Harmonised Southeast Asia regulation complete by end of year

By Niamh Michail

- Last updated on GMT

IADSA chairman Ric Hobby said at the event:  ”We expect the creation of the single market in health supplements to stimulate (...) investment and employment in ASEAN countries.”
IADSA chairman Ric Hobby said at the event: ”We expect the creation of the single market in health supplements to stimulate (...) investment and employment in ASEAN countries.”

Related tags Southeast asia

The Alliance for Southeast Asian Nations’ (ASEAN) harmonised health supplement framework will be up and running by the end of the year after over ten years in the making. 

When in place the regulatory framework for dietary supplements will cover one of the largest integrated markets in the world, bringing together ten ASEAN governments.

The framework will set common rules on additives, contaminants, health claims, maximum levels for vitamins and minerals and standards for good manufacturing processes.  
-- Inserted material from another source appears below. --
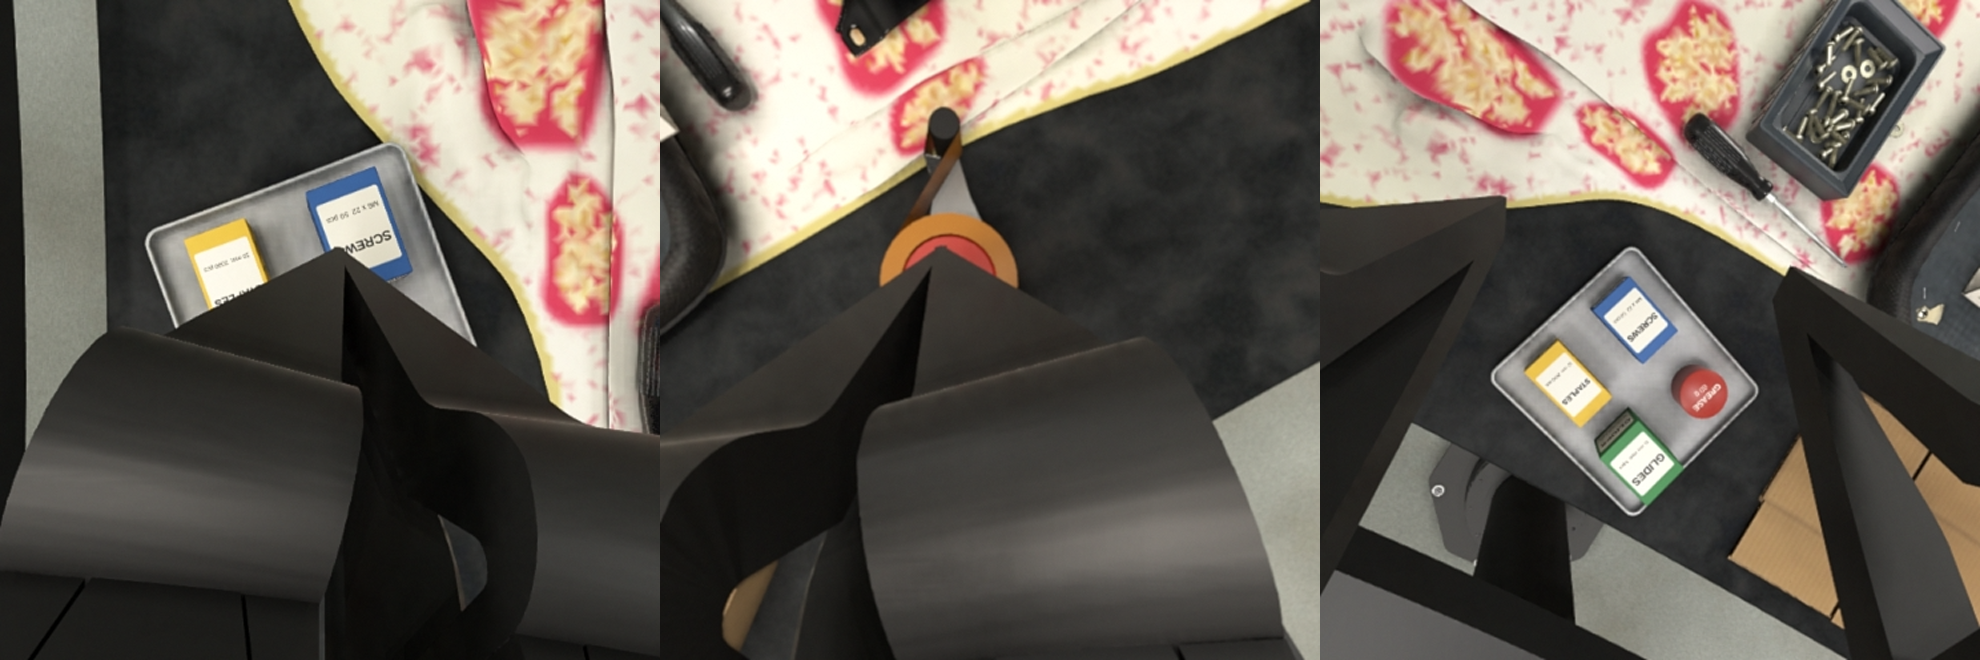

The process began in 2004 and had a 2015 deadline. ASEAN said 90% of its targets were now complete. 

Last week senior government officials from across ASEAN and the rest of the world met with executives from the regional and global supplement sector in Singapore to celebrate the approaching end.

Daniel Quek, chairman of the ASEAN Alliance of Health Supplement Associations (AAHSA), said at the meeting: “This week we have been celebrating this significant step towards ASEAN becoming a global powerhouse in this area.

“This […] now creates one of the world’s largest integrated markets estimated at $6bn (€5.5bn) in 2014 and growing rapidly.”

Encourage innovation

International Alliance Of Dietary/Food Supplement Associations (IADSA) executive director Simon Pettman told NutraIngredients he believed the regulation would continue to allow for innovation. 

“In terms of claims, the ASEAN governments have taken a different approach to the EU to ensure that the investment and innovation climate for the supplement and ingredient sector remains strong in the region. Different levels of claims are therefore permitted depending on the evidence available."

The food industry have accused Europe’s nutrition and health claims register (NHCR) of stifling innovation and new product development by applying pharameutical-style regulation to food supplements. In a Vitafoods Europe poll last year 84% of food and nutrition insiders said they believed the NHCR was "devastating"​ for business.

Challenges lie ahead

Pettman said despite the progress made so far, the main challenges lay ahead in implementing the ASEAN framework - meeting deadlines, ensuring the regulation was commonly applied across the region and squaring certain regulatory aspects that may be significantly different from existing national rules.

“All of these are common in implementation in a regional environment. The way to address them is to ensure adequate communication on why ASEAN agreed an approach in each country and also to engage the broad range of decision makers in each country so that political barriers to implementation can be overcome,” ​he said.

“IADSA has been partnering with the regional group ASEAN Alliance of Health Supplement Associations (AAHSA) over the past 18 months to meet high level political leaders in all the ASEAN member states to support the technical [and] regulatory process that is underway.” 

According to the ASEAN Food and Beverage Alliance, the food industry in Southeast Asia employs four million people through 300,000 companies, 95% of which are small and medium enterprises.